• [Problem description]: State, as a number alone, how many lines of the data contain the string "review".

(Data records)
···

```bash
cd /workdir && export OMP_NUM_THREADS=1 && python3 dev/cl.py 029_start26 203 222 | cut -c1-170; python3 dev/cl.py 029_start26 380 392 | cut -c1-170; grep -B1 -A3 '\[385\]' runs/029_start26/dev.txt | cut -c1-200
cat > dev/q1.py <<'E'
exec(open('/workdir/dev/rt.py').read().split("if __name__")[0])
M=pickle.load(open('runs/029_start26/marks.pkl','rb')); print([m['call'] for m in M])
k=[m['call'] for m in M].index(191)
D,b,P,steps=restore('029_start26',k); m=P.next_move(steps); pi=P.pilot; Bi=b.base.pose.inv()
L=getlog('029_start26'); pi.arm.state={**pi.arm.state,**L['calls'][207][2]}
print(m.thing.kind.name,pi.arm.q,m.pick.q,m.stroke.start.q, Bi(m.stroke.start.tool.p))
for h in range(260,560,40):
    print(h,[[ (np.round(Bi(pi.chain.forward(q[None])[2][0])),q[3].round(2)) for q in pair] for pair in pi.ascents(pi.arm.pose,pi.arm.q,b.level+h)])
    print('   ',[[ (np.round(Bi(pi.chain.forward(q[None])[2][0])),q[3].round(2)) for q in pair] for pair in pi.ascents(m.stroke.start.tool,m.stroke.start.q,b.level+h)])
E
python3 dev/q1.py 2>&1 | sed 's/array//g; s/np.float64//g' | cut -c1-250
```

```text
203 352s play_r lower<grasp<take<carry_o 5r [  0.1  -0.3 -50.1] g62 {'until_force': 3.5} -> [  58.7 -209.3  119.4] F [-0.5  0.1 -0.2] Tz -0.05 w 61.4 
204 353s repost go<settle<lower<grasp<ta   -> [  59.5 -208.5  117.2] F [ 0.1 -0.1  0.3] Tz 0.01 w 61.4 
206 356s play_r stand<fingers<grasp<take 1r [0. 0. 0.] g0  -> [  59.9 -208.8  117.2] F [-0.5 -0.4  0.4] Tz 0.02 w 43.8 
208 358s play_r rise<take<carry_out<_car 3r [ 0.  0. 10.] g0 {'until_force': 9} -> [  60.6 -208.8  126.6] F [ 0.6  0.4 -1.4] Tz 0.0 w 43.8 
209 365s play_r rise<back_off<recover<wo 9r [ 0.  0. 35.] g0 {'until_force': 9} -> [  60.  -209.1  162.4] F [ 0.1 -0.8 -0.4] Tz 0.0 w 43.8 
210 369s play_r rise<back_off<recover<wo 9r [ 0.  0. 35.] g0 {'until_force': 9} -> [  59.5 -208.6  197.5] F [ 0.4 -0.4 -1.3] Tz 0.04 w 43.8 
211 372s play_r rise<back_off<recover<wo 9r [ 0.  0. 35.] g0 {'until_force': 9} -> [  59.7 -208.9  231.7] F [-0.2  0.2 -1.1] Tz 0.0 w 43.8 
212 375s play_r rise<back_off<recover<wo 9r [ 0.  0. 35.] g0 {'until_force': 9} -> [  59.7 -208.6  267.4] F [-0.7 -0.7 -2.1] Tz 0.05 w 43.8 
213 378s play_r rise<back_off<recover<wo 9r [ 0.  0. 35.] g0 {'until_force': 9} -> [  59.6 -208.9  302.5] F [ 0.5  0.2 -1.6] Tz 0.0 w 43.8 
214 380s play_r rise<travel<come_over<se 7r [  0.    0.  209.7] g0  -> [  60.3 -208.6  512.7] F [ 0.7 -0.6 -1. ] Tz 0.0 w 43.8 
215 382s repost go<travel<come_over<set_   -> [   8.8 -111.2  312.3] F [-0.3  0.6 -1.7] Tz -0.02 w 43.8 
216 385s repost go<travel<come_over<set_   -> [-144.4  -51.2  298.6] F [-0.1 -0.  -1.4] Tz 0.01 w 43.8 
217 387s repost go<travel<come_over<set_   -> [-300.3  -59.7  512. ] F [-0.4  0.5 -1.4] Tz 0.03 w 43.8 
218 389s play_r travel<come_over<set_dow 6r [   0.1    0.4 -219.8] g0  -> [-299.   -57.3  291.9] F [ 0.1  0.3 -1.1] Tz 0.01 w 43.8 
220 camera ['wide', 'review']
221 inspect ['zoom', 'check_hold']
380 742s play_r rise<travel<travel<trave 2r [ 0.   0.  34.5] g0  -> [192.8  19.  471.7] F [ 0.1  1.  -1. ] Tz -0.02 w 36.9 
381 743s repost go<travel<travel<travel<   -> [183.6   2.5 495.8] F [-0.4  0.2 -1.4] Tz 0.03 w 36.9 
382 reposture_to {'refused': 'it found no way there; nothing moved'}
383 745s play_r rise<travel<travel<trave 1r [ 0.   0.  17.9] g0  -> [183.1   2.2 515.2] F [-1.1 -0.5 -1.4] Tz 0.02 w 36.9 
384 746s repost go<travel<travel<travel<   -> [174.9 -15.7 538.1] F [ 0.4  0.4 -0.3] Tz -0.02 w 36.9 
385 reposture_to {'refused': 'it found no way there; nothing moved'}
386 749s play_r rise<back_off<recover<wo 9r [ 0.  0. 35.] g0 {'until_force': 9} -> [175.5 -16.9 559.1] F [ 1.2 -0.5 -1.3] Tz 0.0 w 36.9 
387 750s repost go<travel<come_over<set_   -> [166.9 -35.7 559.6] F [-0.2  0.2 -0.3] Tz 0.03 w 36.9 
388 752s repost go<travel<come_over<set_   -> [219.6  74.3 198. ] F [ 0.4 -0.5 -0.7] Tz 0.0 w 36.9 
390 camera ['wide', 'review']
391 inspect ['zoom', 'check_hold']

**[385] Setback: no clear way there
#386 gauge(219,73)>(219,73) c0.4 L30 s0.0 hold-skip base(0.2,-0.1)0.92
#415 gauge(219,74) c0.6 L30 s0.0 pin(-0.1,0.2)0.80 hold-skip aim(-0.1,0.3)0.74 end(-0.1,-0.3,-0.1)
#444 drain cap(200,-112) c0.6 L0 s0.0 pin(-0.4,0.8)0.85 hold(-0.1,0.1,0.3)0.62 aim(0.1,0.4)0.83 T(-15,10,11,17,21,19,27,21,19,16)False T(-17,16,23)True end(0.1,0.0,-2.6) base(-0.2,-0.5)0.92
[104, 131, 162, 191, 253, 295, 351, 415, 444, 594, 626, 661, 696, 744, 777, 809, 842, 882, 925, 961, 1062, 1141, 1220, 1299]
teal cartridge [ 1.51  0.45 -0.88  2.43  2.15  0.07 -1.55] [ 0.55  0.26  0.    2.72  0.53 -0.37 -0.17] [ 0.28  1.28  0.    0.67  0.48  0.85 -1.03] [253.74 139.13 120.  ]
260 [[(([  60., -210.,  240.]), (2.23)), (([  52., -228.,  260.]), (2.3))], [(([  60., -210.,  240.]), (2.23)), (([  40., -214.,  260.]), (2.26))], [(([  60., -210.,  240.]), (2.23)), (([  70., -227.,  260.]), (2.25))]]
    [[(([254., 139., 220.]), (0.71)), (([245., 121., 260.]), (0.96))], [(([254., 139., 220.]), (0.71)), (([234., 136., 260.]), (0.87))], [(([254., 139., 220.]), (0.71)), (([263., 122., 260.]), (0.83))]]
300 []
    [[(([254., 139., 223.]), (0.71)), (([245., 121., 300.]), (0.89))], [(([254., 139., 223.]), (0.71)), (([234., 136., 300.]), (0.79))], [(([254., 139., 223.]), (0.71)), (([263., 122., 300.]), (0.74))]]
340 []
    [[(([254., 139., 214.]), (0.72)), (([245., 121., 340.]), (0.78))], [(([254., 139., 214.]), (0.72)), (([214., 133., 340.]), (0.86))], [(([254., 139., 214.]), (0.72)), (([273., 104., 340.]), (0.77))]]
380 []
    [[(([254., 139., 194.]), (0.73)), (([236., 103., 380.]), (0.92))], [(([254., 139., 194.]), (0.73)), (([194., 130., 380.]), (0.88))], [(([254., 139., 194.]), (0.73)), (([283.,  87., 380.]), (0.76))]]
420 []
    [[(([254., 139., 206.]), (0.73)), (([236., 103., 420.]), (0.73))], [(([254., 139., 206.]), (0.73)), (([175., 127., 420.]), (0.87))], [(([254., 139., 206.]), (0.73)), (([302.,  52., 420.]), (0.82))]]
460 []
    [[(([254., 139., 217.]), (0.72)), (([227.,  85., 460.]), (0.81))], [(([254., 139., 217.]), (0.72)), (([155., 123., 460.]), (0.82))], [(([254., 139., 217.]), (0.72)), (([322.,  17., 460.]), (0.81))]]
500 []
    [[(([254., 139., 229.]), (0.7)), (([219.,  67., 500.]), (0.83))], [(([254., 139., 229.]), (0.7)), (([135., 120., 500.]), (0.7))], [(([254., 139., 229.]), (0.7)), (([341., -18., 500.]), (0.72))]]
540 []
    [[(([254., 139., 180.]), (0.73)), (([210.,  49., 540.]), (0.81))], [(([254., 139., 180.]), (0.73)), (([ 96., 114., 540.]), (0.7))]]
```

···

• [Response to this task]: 2